Nevruz Bayramı, baharın gelişini ve doğanın yeniden canlanışını kutlayan çok eski bir gelenektir. Farklı kültürlerde değişik adlarla anılsa da, özünde hep aynı umudu ve sevinci taşır: Yenilenme ve uyanış. Nevruz, Farsça’da “yeni gün” anlamına gelir ve genellikle 21 Mart’ta, ilkbahar ekinoksuyla birlikte kutlanır.
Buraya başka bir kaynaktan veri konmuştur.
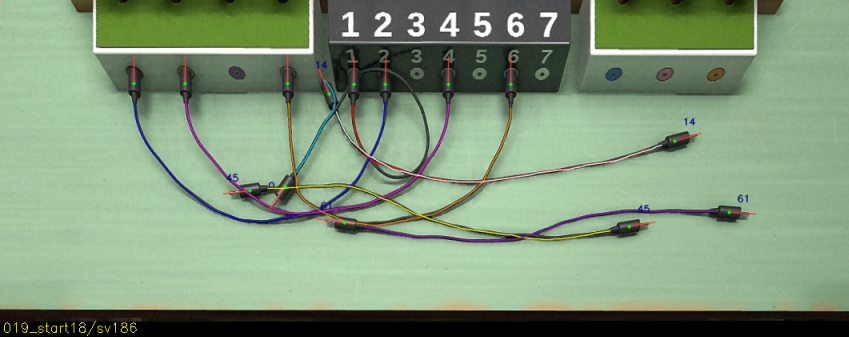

Bu özel gün, Orta Asya’dan Balkanlara, İran’dan Anadolu’ya kadar geniş bir coğrafyada, birçok millet ve etnik grup tarafından farklı ritüellerle kutlanır.
Nevruz, bir yandan doğanın uyanışını simgelerken, diğer yandan da insanlar arasında birlik, beraberlik ve barışın güçlenmesine vesile olur. Ateş yakmak, çeşitli yiyecekler hazırlamak, müzik ve danslar eşliğinde kutlamalar yapmak gibi geleneksel etkinliklerle insanlar bir araya gelir, kışın soğuk ve karanlık günlerini geride bırakıp, baharın taze ve aydınlık yüzüne merhaba derler.
Nevruz, aynı zamanda bir yenilenme ve temizlenme zamanıdır. Evler temizlenir, yeni kıyafetler giyilir ve insanlar birbirlerine iyi dileklerde bulunur. Bu özel gün, farklılıkların ötesinde, insanların ortak değerler etrafında birleşebileceği, doğa ile uyum içinde yaşamanın önemini hatırlatan evrensel bir bayramdır. Nevruz, geçmişle gelecek arasında köprü kurarak, umut ve neşenin paylaşıldığı, toplumsal dayanışmanın pekiştirildiği bir zaman dilimidir.